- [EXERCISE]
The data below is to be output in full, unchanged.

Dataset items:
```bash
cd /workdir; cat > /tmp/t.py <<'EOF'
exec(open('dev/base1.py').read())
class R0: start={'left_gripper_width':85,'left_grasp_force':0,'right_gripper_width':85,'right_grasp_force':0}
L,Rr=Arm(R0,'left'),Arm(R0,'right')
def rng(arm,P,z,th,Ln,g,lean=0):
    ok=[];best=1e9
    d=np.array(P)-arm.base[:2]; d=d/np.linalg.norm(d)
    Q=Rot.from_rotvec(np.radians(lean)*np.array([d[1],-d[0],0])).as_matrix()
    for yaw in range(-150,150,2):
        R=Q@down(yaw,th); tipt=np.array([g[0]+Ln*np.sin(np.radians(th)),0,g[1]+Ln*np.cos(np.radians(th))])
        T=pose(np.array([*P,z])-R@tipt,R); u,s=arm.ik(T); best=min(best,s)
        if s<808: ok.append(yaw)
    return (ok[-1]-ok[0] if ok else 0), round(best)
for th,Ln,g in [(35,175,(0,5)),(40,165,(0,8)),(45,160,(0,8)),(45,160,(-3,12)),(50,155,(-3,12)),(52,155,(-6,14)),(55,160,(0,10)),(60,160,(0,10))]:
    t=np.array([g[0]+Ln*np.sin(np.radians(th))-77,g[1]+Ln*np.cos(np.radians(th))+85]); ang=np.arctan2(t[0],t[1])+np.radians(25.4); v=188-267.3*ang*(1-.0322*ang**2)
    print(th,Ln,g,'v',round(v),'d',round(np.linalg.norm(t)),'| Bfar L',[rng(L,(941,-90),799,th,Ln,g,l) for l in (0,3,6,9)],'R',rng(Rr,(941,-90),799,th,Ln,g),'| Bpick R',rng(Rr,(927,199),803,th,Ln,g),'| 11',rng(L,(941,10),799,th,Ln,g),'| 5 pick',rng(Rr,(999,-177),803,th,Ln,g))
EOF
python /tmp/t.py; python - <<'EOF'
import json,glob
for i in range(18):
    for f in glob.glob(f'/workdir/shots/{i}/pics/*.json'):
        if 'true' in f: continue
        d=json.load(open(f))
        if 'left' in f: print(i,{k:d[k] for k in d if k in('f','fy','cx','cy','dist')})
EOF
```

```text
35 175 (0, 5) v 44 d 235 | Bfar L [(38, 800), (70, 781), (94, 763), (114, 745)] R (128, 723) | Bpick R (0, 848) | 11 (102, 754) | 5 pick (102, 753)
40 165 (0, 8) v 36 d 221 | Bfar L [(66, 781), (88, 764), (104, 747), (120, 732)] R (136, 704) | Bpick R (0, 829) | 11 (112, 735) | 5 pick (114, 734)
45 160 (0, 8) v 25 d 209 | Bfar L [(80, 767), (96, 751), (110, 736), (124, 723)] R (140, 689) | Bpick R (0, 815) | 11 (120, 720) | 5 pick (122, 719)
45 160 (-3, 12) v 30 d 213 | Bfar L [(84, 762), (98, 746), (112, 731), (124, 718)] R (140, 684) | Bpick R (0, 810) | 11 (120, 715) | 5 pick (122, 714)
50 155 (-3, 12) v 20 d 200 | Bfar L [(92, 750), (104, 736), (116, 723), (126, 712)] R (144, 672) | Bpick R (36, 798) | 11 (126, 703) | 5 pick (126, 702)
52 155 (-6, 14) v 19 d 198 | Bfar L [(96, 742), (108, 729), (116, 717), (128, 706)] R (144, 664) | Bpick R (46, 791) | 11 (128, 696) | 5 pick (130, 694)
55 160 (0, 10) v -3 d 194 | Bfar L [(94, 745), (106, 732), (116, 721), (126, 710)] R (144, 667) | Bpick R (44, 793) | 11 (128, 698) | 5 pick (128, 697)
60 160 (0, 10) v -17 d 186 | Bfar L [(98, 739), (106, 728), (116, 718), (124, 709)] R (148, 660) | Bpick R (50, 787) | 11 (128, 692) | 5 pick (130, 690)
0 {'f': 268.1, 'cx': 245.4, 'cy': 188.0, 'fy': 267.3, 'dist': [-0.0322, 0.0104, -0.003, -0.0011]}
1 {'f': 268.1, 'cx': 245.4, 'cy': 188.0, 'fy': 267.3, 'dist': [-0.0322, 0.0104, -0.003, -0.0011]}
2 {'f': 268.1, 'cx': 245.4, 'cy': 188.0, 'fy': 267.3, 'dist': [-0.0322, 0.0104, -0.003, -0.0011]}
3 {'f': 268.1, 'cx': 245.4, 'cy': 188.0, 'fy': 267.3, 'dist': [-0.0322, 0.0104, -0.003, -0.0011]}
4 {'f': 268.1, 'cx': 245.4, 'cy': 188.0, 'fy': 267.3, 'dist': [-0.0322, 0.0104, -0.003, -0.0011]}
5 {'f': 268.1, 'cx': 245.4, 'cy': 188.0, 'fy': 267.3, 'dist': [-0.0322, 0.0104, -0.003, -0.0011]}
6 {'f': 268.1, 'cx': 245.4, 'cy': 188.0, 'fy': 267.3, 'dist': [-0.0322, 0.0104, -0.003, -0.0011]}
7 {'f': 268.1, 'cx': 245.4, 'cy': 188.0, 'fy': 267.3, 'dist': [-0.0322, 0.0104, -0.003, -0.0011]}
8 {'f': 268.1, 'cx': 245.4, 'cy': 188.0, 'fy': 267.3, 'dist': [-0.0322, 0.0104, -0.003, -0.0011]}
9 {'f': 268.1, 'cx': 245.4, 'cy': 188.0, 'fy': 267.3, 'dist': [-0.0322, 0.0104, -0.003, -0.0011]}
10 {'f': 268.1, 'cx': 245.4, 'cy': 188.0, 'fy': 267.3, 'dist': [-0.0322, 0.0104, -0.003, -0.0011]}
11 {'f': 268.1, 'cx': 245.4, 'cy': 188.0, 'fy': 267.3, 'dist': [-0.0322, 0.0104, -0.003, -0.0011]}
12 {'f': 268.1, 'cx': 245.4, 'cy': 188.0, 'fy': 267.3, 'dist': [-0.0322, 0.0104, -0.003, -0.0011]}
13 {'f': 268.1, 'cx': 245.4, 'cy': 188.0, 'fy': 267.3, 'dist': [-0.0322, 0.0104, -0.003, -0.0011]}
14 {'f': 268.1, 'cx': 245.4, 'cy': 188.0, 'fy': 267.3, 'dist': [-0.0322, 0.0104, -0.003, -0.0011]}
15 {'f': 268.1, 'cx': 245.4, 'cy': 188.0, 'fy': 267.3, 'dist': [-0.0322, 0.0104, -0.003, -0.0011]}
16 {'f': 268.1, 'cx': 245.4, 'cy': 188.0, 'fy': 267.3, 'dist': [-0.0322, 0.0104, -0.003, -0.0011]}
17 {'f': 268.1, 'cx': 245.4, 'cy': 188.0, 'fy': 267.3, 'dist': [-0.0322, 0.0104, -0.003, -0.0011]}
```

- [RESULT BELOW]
```bash
cd /workdir; cat > /tmp/t.py <<'EOF'
exec(open('dev/base1.py').read())
class R0: start={'left_gripper_width':85,'left_grasp_force':0,'right_gripper_width':85,'right_grasp_force':0}
L,Rr=Arm(R0,'left'),Arm(R0,'right')
def rng(arm,P,z,th,Ln,g,lean=0):
    ok=[];best=1e9
    d=np.array(P)-arm.base[:2]; d=d/np.linalg.norm(d)
    Q=Rot.from_rotvec(np.radians(lean)*np.array([d[1],-d[0],0])).as_matrix()
    for yaw in range(-150,150,2):
        R=Q@down(yaw,th); tipt=np.array([g[0]+Ln*np.sin(np.radians(th)),0,g[1]+Ln*np.cos(np.radians(th))])
        T=pose(np.array([*P,z])-R@tipt,R); u,s=arm.ik(T); best=min(best,s)
        if s<808: ok.append(yaw)
    return (ok[-1]-ok[0] if ok else 0), round(best)
for th,Ln,g in [(35,175,(0,5)),(40,165,(0,8)),(45,160,(0,8)),(45,160,(-3,12)),(50,155,(-3,12)),(52,155,(-6,14)),(55,160,(0,10)),(60,160,(0,10))]:
    t=np.array([g[0]+Ln*np.sin(np.radians(th))-77,g[1]+Ln*np.cos(np.radians(th))+85]); ang=np.arctan2(t[0],t[1])+np.radians(25.4); v=188-267.3*ang*(1-.0322*ang**2)
    print(th,Ln,g,'v',round(v),'d',round(np.linalg.norm(t)),'| Bfar L',[rng(L,(941,-90),799,th,Ln,g,l) for l in (0,3,6,9)],'R',rng(Rr,(941,-90),799,th,Ln,g),'| Bpick R',rng(Rr,(927,199),803,th,Ln,g),'| 11',rng(L,(941,10),799,th,Ln,g),'| 5 pick',rng(Rr,(999,-177),803,th,Ln,g))
EOF
python /tmp/t.py; python - <<'EOF'
import json,glob
for i in range(18):
    for f in glob.glob(f'/workdir/shots/{i}/pics/*.json'):
        if 'true' in f: continue
        d=json.load(open(f))
        if 'left' in f: print(i,{k:d[k] for k in d if k in('f','fy','cx','cy','dist')})
EOF
```

```text
35 175 (0, 5) v 44 d 235 | Bfar L [(38, 800), (70, 781), (94, 763), (114, 745)] R (128, 723) | Bpick R (0, 848) | 11 (102, 754) | 5 pick (102, 753)
40 165 (0, 8) v 36 d 221 | Bfar L [(66, 781), (88, 764), (104, 747), (120, 732)] R (136, 704) | Bpick R (0, 829) | 11 (112, 735) | 5 pick (114, 734)
45 160 (0, 8) v 25 d 209 | Bfar L [(80, 767), (96, 751), (110, 736), (124, 723)] R (140, 689) | Bpick R (0, 815) | 11 (120, 720) | 5 pick (122, 719)
45 160 (-3, 12) v 30 d 213 | Bfar L [(84, 762), (98, 746), (112, 731), (124, 718)] R (140, 684) | Bpick R (0, 810) | 11 (120, 715) | 5 pick (122, 714)
50 155 (-3, 12) v 20 d 200 | Bfar L [(92, 750), (104, 736), (116, 723), (126, 712)] R (144, 672) | Bpick R (36, 798) | 11 (126, 703) | 5 pick (126, 702)
52 155 (-6, 14) v 19 d 198 | Bfar L [(96, 742), (108, 729), (116, 717), (128, 706)] R (144, 664) | Bpick R (46, 791) | 11 (128, 696) | 5 pick (130, 694)
55 160 (0, 10) v -3 d 194 | Bfar L [(94, 745), (106, 732), (116, 721), (126, 710)] R (144, 667) | Bpick R (44, 793) | 11 (128, 698) | 5 pick (128, 697)
60 160 (0, 10) v -17 d 186 | Bfar L [(98, 739), (106, 728), (116, 718), (124, 709)] R (148, 660) | Bpick R (50, 787) | 11 (128, 692) | 5 pick (130, 690)
0 {'f': 268.1, 'cx': 245.4, 'cy': 188.0, 'fy': 267.3, 'dist': [-0.0322, 0.0104, -0.003, -0.0011]}
1 {'f': 268.1, 'cx': 245.4, 'cy': 188.0, 'fy': 267.3, 'dist': [-0.0322, 0.0104, -0.003, -0.0011]}
2 {'f': 268.1, 'cx': 245.4, 'cy': 188.0, 'fy': 267.3, 'dist': [-0.0322, 0.0104, -0.003, -0.0011]}
3 {'f': 268.1, 'cx': 245.4, 'cy': 188.0, 'fy': 267.3, 'dist': [-0.0322, 0.0104, -0.003, -0.0011]}
4 {'f': 268.1, 'cx': 245.4, 'cy': 188.0, 'fy': 267.3, 'dist': [-0.0322, 0.0104, -0.003, -0.0011]}
5 {'f': 268.1, 'cx': 245.4, 'cy': 188.0, 'fy': 267.3, 'dist': [-0.0322, 0.0104, -0.003, -0.0011]}
6 {'f': 268.1, 'cx': 245.4, 'cy': 188.0, 'fy': 267.3, 'dist': [-0.0322, 0.0104, -0.003, -0.0011]}
7 {'f': 268.1, 'cx': 245.4, 'cy': 188.0, 'fy': 267.3, 'dist': [-0.0322, 0.0104, -0.003, -0.0011]}
8 {'f': 268.1, 'cx': 245.4, 'cy': 188.0, 'fy': 267.3, 'dist': [-0.0322, 0.0104, -0.003, -0.0011]}
9 {'f': 268.1, 'cx': 245.4, 'cy': 188.0, 'fy': 267.3, 'dist': [-0.0322, 0.0104, -0.003, -0.0011]}
10 {'f': 268.1, 'cx': 245.4, 'cy': 188.0, 'fy': 267.3, 'dist': [-0.0322, 0.0104, -0.003, -0.0011]}
11 {'f': 268.1, 'cx': 245.4, 'cy': 188.0, 'fy': 267.3, 'dist': [-0.0322, 0.0104, -0.003, -0.0011]}
12 {'f': 268.1, 'cx': 245.4, 'cy': 188.0, 'fy': 267.3, 'dist': [-0.0322, 0.0104, -0.003, -0.0011]}
13 {'f': 268.1, 'cx': 245.4, 'cy': 188.0, 'fy': 267.3, 'dist': [-0.0322, 0.0104, -0.003, -0.0011]}
14 {'f': 268.1, 'cx': 245.4, 'cy': 188.0, 'fy': 267.3, 'dist': [-0.0322, 0.0104, -0.003, -0.0011]}
15 {'f': 268.1, 'cx': 245.4, 'cy': 188.0, 'fy': 267.3, 'dist': [-0.0322, 0.0104, -0.003, -0.0011]}
16 {'f': 268.1, 'cx': 245.4, 'cy': 188.0, 'fy': 267.3, 'dist': [-0.0322, 0.0104, -0.003, -0.0011]}
17 {'f': 268.1, 'cx': 245.4, 'cy': 188.0, 'fy': 267.3, 'dist': [-0.0322, 0.0104, -0.003, -0.0011]}
```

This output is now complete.